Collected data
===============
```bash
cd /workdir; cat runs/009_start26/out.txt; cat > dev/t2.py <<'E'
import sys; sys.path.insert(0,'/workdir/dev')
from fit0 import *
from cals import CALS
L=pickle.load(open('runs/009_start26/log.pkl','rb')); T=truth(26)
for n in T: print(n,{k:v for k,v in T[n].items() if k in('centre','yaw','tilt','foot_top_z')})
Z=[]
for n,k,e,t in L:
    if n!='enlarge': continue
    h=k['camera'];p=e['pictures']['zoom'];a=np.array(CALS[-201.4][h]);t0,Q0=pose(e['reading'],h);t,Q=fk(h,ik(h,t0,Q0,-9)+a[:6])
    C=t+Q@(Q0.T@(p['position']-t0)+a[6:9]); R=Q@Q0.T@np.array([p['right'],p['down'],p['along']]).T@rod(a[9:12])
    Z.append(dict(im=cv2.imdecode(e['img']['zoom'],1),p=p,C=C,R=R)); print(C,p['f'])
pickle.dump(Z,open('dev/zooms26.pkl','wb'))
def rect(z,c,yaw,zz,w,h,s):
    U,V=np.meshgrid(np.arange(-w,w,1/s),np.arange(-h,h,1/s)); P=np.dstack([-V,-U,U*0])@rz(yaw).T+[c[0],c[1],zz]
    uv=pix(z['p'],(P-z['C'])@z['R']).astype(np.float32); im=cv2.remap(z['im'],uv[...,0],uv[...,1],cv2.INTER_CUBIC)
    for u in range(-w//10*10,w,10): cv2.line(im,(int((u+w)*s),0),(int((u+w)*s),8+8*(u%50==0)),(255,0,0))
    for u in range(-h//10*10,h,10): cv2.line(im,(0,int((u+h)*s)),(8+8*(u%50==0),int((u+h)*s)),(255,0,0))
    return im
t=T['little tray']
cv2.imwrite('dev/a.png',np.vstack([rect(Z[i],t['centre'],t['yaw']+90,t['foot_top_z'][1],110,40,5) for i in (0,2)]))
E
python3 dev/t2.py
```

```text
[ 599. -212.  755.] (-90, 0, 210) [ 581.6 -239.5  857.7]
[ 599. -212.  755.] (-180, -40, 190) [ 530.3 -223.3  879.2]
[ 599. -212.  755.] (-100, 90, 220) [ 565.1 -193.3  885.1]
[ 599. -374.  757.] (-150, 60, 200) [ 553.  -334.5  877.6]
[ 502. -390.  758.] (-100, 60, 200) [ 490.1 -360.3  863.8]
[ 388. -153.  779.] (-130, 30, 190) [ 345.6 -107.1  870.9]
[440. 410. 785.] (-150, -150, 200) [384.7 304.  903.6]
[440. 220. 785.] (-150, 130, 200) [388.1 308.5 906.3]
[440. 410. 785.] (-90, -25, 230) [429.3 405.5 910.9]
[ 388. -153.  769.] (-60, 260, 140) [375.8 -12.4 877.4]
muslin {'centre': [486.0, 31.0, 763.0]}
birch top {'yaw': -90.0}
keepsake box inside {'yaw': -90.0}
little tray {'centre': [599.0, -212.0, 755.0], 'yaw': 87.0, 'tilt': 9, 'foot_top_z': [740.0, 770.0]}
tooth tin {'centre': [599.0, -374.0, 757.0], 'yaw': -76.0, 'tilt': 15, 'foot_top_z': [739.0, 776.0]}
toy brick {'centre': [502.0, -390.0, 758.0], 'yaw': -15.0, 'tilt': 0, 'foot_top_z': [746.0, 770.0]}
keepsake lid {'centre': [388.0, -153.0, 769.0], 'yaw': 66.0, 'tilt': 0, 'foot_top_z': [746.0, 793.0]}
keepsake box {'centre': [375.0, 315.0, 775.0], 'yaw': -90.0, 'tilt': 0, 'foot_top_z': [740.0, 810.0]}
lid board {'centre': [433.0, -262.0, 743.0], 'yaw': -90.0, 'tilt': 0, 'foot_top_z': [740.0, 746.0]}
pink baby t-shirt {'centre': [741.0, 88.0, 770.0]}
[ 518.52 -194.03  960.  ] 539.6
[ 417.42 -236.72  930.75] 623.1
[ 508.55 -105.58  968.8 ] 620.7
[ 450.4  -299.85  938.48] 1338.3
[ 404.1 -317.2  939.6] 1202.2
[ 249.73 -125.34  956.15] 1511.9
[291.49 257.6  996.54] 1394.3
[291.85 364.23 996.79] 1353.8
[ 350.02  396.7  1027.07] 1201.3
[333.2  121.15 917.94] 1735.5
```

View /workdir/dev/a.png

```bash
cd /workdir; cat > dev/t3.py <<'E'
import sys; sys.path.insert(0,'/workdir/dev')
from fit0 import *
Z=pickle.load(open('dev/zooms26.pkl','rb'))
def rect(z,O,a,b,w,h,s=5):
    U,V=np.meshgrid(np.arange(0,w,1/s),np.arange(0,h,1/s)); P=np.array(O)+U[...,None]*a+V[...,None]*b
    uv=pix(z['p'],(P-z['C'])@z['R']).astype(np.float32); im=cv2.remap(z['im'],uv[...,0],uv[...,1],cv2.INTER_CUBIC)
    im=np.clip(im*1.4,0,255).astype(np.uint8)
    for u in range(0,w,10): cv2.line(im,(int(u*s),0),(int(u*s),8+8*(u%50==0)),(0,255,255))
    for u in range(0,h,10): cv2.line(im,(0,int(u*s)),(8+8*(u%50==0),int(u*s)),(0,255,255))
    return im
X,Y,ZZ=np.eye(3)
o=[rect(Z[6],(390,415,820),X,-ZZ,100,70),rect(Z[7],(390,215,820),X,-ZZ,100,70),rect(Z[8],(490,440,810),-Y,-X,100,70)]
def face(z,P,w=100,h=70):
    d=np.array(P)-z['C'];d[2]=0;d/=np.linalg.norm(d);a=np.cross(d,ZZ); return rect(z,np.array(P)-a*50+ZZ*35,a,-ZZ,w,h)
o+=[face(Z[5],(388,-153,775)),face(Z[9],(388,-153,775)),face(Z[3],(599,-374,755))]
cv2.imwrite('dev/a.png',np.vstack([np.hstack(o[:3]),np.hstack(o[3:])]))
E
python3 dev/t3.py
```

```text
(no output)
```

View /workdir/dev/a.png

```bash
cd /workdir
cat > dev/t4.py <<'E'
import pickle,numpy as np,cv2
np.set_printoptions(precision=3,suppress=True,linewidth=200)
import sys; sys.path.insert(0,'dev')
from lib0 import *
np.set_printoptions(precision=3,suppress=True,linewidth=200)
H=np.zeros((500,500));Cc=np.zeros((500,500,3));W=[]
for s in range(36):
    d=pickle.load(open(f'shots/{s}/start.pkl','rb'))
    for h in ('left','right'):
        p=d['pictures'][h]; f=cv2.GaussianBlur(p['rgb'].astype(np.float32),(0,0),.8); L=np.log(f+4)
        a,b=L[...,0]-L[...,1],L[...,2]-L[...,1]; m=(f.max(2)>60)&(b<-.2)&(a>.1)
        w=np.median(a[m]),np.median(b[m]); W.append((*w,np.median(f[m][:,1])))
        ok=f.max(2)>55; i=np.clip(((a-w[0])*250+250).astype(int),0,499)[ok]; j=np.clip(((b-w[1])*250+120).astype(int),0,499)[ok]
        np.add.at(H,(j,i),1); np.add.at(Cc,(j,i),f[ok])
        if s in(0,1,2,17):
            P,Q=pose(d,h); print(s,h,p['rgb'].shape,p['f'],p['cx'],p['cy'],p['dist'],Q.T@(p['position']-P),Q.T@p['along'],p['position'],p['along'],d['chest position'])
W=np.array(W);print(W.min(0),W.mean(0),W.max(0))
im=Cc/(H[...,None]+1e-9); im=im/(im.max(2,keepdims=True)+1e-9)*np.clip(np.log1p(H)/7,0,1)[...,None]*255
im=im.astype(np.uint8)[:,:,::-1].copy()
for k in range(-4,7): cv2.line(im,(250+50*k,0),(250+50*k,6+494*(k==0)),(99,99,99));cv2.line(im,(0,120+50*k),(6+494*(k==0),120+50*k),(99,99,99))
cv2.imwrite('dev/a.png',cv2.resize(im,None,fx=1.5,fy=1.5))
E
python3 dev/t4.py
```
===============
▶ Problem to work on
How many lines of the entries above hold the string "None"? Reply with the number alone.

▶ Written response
3